Though people knew about Manson, who died two years ago at 83, “it is interesting that there was no focus on what happened to the women and their state of mind,” Harron said.
“I was really trying to answer the question: How did he get them [to join the cult] and get them to do these horrible things?” Turner said . “I started reading about human trafficking and sex trafficking. This one guy, a human trafficker, said the most profound thing that has stuck with me [and I used in] the script. He said: ‘I go to a mall. I see a bunch of teenage girls hanging out. I insinuate myself in the conversation. I tell a girl she has pretty eyes. She says,”‘Thank you.” I move on to the next one. Finally, when I find the girl and say, “You have pretty eyes” and she says, “No. I don’t,” that’s my target.’ Isn’t that bone-chilling?”
Review: A feminist take on the Manson Family murders in ‘Charlie Says’ »
Though it revolves around the three women, “Charlie Says” focuses on Leslie Van Houten, who Faith, the social worker, bonded with the most and about whom she later wrote the book “The Long Prison Journey of Leslie Van Houten.”
“Karlene stayed in touch with all of them,” said Turner, who spent a lot of time with Faith at her home in Vancouver before her death in 2017. “Karlene and Leslie were good friends for so many years.
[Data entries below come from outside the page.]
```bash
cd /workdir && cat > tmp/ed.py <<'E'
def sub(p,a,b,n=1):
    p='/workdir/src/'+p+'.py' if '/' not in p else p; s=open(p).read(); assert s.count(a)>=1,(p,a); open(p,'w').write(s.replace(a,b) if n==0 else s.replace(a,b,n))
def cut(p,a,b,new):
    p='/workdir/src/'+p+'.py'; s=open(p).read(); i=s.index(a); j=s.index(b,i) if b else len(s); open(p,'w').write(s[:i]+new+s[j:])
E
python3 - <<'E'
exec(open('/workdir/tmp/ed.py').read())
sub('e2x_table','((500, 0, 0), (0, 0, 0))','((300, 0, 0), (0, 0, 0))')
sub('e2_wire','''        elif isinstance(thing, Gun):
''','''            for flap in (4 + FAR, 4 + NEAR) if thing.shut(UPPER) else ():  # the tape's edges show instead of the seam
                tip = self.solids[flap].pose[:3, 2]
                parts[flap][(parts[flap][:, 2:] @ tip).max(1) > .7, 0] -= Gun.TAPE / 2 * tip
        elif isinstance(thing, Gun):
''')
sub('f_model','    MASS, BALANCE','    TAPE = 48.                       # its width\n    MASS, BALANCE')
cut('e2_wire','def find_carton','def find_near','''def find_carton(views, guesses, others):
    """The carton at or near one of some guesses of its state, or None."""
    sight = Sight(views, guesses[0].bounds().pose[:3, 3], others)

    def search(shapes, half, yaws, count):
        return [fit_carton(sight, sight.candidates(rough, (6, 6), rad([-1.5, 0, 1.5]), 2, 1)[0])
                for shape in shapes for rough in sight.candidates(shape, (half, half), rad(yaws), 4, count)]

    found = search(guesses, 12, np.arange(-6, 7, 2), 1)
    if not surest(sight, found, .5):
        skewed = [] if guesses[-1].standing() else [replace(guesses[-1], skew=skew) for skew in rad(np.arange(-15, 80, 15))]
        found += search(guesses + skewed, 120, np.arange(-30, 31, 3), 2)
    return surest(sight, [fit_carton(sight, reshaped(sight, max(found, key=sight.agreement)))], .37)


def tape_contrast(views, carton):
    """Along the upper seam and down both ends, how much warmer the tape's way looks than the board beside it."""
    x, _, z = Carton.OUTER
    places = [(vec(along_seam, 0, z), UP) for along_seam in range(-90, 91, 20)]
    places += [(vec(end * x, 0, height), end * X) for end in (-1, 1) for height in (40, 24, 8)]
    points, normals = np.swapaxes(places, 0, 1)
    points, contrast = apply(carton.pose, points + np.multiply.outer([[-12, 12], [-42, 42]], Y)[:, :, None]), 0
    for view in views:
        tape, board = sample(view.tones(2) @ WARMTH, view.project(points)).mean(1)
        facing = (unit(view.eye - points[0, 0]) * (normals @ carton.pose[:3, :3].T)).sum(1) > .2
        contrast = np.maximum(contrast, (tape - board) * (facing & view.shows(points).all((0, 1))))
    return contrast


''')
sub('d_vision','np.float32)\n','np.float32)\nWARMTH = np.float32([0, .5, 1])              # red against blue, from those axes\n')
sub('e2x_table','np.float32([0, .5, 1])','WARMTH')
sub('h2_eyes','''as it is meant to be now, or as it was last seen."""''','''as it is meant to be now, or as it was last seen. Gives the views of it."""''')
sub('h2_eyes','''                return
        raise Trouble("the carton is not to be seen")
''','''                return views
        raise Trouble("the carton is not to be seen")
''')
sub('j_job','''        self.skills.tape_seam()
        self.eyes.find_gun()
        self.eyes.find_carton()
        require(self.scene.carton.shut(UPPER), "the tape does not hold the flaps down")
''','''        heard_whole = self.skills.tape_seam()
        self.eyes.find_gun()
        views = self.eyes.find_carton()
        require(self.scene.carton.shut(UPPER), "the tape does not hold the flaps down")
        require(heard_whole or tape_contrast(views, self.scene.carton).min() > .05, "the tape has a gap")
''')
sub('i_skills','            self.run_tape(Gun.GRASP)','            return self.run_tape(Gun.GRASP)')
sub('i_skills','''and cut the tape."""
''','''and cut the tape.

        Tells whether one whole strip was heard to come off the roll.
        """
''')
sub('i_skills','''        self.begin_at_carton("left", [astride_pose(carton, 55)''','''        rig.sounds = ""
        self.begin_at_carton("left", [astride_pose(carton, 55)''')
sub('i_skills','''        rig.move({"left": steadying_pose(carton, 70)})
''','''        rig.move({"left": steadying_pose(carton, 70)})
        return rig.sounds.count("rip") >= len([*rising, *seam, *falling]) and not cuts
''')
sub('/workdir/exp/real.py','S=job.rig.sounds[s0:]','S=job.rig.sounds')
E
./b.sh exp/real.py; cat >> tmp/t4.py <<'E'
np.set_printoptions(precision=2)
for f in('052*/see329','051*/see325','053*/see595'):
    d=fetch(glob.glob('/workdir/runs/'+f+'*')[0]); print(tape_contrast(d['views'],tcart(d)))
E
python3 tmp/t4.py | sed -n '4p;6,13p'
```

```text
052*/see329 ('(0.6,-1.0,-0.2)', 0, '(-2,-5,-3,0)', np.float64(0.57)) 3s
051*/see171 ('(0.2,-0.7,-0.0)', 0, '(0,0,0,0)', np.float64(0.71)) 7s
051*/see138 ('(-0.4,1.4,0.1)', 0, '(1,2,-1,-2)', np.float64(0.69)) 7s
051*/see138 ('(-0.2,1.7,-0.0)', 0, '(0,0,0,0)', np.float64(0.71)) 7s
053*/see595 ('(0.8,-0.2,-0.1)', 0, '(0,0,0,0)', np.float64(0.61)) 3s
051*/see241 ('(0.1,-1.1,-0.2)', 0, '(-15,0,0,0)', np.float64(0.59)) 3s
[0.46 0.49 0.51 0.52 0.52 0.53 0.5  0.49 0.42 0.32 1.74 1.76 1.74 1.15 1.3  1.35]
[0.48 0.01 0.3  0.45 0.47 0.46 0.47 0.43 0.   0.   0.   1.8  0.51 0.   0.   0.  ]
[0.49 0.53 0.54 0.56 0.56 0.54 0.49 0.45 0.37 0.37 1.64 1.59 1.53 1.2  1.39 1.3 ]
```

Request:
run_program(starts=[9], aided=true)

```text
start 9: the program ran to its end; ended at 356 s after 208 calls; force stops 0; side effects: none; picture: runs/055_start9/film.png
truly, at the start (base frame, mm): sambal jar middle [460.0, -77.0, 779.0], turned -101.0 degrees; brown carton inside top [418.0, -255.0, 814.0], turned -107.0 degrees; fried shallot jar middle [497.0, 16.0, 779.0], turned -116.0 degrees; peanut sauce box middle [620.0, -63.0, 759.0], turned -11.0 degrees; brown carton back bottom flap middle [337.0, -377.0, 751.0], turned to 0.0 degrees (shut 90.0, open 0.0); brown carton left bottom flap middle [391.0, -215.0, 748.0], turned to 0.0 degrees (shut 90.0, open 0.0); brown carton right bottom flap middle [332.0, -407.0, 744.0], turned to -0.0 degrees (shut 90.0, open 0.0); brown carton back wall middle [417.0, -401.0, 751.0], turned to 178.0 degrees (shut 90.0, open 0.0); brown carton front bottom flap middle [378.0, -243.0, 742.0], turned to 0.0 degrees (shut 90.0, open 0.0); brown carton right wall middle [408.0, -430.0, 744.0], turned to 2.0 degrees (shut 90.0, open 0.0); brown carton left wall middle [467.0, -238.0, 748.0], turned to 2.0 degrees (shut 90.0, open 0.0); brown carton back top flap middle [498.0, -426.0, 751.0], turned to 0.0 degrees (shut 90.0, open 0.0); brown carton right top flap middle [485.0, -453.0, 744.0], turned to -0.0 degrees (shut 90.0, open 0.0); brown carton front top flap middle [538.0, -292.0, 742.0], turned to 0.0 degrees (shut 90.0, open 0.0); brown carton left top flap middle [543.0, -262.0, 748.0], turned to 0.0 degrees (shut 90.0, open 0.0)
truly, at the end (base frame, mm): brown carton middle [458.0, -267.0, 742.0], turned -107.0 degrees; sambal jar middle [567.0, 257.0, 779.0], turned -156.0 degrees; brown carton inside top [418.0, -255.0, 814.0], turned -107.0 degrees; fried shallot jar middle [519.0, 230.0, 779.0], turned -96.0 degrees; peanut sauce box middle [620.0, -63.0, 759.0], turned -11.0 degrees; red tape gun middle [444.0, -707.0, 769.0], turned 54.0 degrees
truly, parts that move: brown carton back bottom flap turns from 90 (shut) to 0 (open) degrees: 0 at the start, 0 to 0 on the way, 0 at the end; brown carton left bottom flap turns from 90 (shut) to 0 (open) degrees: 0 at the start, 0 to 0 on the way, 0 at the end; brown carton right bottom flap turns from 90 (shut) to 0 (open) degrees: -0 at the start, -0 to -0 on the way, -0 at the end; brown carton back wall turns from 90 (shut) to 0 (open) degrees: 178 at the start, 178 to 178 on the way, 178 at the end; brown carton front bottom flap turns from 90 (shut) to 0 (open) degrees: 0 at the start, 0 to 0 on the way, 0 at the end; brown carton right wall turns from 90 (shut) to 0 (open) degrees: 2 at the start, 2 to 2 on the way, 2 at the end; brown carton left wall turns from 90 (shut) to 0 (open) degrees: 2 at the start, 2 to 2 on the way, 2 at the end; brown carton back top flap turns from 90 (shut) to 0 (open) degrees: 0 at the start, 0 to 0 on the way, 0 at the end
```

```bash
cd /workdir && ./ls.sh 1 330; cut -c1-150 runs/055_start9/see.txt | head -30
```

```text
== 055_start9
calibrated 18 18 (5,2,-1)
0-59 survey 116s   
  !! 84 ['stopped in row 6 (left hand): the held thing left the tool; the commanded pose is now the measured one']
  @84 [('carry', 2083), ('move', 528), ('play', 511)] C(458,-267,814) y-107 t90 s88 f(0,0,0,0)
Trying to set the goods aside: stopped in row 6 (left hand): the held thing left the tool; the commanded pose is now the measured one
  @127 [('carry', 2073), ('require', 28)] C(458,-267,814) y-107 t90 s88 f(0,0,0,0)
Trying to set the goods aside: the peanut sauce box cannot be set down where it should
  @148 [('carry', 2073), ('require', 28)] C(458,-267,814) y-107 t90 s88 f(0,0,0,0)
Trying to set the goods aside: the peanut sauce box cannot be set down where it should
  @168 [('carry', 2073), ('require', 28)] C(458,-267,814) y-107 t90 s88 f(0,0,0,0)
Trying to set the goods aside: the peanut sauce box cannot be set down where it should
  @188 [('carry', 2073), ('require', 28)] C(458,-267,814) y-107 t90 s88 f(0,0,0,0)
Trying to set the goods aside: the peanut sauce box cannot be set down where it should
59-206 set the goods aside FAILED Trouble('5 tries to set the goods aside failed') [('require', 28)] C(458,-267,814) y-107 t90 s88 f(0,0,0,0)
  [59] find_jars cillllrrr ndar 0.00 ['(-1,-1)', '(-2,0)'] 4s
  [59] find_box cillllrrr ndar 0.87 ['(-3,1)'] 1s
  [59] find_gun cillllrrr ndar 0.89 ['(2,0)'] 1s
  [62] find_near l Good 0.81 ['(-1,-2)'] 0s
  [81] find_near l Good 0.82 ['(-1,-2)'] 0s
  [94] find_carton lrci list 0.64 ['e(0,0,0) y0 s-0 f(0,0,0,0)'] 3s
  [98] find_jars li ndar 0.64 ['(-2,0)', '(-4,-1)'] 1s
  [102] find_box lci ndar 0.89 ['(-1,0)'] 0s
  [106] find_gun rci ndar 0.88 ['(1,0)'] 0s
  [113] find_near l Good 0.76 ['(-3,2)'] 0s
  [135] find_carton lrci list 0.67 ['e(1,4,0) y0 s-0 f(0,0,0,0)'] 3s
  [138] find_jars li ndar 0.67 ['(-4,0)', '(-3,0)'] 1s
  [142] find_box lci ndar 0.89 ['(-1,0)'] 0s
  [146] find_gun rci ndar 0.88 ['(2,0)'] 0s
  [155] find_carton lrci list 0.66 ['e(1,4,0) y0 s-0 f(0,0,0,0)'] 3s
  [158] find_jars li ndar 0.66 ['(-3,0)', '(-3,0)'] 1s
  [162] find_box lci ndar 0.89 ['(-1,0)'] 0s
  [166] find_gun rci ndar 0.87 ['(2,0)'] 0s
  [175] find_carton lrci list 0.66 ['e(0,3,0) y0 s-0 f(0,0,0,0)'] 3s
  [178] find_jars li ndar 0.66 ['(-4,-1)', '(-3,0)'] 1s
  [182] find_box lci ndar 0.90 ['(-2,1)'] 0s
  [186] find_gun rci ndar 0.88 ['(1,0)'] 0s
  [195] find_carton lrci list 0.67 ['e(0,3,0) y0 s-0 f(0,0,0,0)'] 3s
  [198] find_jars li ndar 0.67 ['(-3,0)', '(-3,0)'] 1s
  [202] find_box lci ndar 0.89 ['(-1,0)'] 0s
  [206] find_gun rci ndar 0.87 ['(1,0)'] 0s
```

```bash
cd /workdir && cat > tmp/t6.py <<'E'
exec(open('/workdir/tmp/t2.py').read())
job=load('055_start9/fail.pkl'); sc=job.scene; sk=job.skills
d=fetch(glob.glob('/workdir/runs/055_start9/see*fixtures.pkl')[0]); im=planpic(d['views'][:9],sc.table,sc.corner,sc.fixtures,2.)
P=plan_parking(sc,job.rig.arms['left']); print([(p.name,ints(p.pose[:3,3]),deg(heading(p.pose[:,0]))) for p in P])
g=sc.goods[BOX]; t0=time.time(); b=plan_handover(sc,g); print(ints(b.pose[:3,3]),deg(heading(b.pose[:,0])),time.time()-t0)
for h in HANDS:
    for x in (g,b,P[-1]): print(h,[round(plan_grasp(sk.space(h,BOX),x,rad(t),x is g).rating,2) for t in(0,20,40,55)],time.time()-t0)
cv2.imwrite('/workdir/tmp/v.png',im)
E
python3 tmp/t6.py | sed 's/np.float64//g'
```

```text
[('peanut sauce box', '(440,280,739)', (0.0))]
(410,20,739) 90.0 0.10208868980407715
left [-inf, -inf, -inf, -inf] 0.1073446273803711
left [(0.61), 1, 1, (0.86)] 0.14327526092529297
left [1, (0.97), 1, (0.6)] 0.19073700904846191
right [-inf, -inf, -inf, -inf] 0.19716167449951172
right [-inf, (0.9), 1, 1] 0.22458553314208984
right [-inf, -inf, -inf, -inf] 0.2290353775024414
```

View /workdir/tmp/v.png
There are so many tentacles to the story, but one of them is Leslie had a retrial and she got to be out of prison for [six months]. When she did that, she and Karlene were together. Karlene had a network of women who were in L.A. and found a place for her to stay and really tried to help her out. She had a retrial and then went back in.”
Turner was disturbed when she learned the three women were kept isolated together for the first five years of incarceration. “There were a couple of other people who came and went in those five years, but the worst thing you could have done for these women psychologically was give them only each other to talk to. I mean, that to me was shocking, having grown up the way I did and just knowing so much. When the David Koresh, Waco, Texas, things happened [in 1993], I was thinking to myself ‘Don’t confront them with guns.’ It’s the apocalyptic vision coming to life.”
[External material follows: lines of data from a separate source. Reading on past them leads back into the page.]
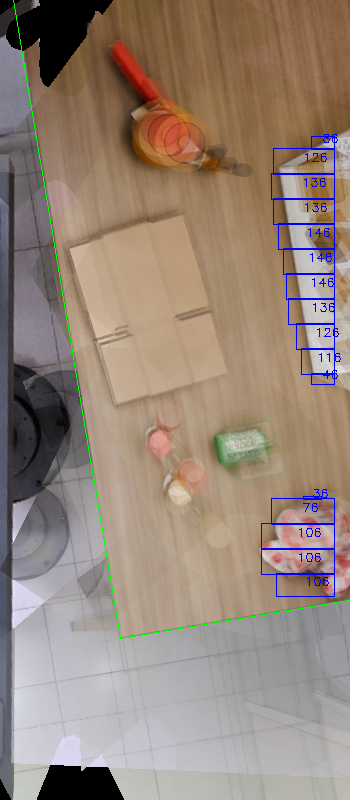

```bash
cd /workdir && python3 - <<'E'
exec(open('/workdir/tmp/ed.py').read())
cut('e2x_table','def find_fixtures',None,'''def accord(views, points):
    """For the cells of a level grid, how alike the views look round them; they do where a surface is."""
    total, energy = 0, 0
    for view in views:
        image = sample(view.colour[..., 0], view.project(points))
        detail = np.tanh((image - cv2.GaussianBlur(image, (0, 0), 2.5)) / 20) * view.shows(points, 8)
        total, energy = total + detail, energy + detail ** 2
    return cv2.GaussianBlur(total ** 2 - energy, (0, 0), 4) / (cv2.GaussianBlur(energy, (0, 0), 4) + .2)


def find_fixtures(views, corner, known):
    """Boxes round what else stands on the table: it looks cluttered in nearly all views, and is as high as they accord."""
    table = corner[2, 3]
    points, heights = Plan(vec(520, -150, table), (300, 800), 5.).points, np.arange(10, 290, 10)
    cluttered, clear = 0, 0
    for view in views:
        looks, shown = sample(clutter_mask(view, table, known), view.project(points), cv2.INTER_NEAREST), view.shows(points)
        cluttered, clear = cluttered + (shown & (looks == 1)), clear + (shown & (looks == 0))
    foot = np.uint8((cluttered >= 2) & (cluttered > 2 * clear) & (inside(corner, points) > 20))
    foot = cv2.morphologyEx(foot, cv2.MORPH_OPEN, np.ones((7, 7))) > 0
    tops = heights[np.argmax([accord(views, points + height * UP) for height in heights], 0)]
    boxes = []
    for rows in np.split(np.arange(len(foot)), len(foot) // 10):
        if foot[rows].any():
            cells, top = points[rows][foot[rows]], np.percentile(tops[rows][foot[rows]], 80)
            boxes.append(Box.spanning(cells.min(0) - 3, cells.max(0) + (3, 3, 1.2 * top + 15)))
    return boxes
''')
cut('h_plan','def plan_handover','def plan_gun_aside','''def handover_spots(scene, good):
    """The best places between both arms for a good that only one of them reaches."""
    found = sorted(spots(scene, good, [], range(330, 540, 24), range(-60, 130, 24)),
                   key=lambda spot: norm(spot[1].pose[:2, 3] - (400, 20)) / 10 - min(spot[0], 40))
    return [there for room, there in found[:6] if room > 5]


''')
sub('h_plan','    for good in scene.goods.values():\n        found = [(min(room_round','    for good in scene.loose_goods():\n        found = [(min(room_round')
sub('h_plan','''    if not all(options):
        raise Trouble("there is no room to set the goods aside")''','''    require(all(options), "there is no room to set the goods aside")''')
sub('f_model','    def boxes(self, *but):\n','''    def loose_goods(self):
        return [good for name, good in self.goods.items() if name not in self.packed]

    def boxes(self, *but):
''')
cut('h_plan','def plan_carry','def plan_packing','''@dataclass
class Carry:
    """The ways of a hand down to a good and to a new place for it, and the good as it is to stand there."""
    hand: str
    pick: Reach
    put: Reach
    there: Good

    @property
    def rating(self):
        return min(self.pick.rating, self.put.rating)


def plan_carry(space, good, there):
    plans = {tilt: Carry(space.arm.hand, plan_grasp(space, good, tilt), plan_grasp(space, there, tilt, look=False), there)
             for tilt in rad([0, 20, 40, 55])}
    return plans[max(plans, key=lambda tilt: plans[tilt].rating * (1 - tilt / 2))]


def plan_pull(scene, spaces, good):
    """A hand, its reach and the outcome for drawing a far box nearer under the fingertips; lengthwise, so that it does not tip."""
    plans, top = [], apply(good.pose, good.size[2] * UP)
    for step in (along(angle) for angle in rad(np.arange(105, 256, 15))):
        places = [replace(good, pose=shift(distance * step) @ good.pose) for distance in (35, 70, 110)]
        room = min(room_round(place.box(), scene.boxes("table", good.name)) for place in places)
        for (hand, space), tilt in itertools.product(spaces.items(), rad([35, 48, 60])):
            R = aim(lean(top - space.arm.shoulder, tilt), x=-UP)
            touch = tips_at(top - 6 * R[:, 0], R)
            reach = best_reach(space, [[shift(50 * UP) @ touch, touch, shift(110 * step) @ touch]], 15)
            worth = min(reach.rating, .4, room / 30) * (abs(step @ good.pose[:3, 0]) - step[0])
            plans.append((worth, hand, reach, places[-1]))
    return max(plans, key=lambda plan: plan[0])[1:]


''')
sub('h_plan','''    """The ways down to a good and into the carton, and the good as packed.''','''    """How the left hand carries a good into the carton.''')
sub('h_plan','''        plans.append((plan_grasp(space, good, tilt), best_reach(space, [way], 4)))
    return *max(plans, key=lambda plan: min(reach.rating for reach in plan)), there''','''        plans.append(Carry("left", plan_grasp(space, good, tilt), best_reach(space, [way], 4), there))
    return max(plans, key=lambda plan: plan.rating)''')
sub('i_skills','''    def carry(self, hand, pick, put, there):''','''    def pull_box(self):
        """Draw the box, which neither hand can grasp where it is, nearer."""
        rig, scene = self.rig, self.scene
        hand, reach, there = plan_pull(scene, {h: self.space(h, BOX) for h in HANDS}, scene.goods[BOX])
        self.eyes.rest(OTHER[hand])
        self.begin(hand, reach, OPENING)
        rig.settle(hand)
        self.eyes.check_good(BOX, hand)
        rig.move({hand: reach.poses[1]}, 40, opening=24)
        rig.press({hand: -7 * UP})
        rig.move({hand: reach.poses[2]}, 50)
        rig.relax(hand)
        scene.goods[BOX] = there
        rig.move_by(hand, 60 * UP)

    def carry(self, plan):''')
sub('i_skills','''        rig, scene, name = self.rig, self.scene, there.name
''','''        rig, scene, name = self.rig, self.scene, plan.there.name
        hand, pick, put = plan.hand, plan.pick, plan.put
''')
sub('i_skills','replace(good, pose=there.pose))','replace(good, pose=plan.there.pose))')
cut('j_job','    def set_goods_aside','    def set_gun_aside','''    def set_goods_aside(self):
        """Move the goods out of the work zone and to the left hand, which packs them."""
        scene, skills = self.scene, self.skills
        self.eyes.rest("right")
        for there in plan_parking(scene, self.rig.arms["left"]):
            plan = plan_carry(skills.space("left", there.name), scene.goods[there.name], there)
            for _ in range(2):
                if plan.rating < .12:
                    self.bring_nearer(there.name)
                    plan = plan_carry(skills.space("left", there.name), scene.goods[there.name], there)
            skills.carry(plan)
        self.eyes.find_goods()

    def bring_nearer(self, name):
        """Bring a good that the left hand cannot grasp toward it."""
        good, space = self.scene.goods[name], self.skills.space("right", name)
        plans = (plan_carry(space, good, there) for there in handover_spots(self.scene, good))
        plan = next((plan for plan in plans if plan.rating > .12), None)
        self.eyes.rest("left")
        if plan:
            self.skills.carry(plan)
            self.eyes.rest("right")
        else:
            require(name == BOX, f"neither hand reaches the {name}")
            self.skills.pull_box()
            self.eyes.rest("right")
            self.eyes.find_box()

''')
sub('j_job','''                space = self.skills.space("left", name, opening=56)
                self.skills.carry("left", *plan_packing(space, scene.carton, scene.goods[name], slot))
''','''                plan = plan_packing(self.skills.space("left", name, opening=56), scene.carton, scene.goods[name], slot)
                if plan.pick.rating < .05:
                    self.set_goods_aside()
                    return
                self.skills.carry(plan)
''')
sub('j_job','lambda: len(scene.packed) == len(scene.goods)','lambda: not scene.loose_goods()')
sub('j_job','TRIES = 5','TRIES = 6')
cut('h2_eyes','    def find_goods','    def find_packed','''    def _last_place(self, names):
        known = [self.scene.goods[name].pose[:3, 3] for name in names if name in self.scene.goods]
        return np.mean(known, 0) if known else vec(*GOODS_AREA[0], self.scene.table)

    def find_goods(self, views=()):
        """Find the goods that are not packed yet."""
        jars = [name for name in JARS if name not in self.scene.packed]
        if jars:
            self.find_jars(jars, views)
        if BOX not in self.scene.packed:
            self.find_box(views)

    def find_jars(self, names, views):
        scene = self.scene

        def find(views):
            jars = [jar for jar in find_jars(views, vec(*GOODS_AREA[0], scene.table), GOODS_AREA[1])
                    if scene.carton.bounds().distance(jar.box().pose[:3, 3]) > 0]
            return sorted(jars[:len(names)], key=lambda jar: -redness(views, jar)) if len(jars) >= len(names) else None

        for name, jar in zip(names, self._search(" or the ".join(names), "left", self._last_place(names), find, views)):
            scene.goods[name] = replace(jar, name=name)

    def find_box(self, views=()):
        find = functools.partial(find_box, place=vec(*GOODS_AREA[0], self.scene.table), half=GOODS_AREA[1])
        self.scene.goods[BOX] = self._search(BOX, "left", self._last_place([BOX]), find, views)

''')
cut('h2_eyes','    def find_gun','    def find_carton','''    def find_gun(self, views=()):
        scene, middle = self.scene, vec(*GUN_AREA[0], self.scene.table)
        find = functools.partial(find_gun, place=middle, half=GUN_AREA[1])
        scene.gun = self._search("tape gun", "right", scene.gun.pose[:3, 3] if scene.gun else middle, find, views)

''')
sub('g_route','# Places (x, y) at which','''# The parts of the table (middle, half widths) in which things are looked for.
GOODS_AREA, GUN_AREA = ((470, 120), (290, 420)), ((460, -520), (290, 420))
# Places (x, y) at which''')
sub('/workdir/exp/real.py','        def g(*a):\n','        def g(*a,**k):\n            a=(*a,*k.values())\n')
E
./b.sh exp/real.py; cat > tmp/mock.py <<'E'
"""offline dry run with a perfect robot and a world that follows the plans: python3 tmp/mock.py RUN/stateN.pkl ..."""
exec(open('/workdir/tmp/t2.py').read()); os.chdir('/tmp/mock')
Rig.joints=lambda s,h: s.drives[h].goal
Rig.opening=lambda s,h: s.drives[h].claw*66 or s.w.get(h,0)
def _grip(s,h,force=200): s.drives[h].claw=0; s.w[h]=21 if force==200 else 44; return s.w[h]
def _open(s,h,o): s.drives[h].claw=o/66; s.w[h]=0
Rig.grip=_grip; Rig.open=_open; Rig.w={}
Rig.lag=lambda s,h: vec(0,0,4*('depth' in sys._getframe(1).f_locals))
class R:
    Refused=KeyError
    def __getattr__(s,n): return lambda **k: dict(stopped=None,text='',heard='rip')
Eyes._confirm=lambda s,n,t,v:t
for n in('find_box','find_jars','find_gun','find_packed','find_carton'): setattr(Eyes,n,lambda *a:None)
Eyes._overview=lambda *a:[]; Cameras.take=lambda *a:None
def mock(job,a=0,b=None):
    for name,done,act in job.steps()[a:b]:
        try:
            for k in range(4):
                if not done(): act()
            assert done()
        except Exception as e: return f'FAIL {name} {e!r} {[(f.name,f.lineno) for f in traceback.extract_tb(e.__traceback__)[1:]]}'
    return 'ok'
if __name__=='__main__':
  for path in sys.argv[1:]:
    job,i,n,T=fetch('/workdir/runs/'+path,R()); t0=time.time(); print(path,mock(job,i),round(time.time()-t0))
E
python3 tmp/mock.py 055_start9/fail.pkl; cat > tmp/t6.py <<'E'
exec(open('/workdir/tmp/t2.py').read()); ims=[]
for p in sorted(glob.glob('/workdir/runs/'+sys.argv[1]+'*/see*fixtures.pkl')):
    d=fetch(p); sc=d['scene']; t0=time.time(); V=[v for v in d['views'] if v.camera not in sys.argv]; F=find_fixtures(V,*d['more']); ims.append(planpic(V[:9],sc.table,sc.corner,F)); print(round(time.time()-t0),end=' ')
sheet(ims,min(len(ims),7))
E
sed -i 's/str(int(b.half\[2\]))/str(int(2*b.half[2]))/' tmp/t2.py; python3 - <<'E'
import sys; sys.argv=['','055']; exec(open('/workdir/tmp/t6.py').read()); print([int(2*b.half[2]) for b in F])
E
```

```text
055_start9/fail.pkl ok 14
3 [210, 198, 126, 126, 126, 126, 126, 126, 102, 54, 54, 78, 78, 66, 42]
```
Turner acknowledged there has been criticism of “Charlie Says,” wondering why she didn’t explain why these women were “susceptible to do this thing. My response is that I hate movies that tell us why people do crazy things because we don’t know. You and I can have the same upbringing and make different choices.”
Van Houten, she noted, “had a lovely family. Susan had a rough time, but there’s a million women who left home at 16 and didn’t kill people. There’s no logic to it. I’m always mad when the big reveal is, like, the woman was sexually abused. All the things that people do as adults cannot be directly explained by their childhoods.”
Manson, who had spent more than half of his life behind bars, read Dale Carnegie before he was released in 1967. “He had asked every pimp and con man who would talk to him, ‘How did you do it?’ He was in pimp school [while in prison]. The big thing I got when he came out was, he was looking to be a pimp. Then circumstances of what the world was like in 1968, he was like ‘Holy crap. There’s all these young people who are just ready for someone to tell them what is going on because the world is upside down.’”
There is a moment in the film when a woman who works in the prison asks Faith if she would be as sympathetic to the three women if they had murdered her sister.
“I wrote that because it’s a question I had to ask myself over and over while I was writing it,” said Tuner. “I would think to myself: ‘Yes, I think these women in their 60s should be let out. They made horrible shocking, disturbing choices and they were manipulated. The have 100% atoned, the two who are alive. Would I feel that way if it was my sister? It’s so hard to say, but part of me knows that part of me would say ‘Rot in hell. Never ever walk. Never ever have a normal life.’ But I’m so anti-prison that I don’t know.”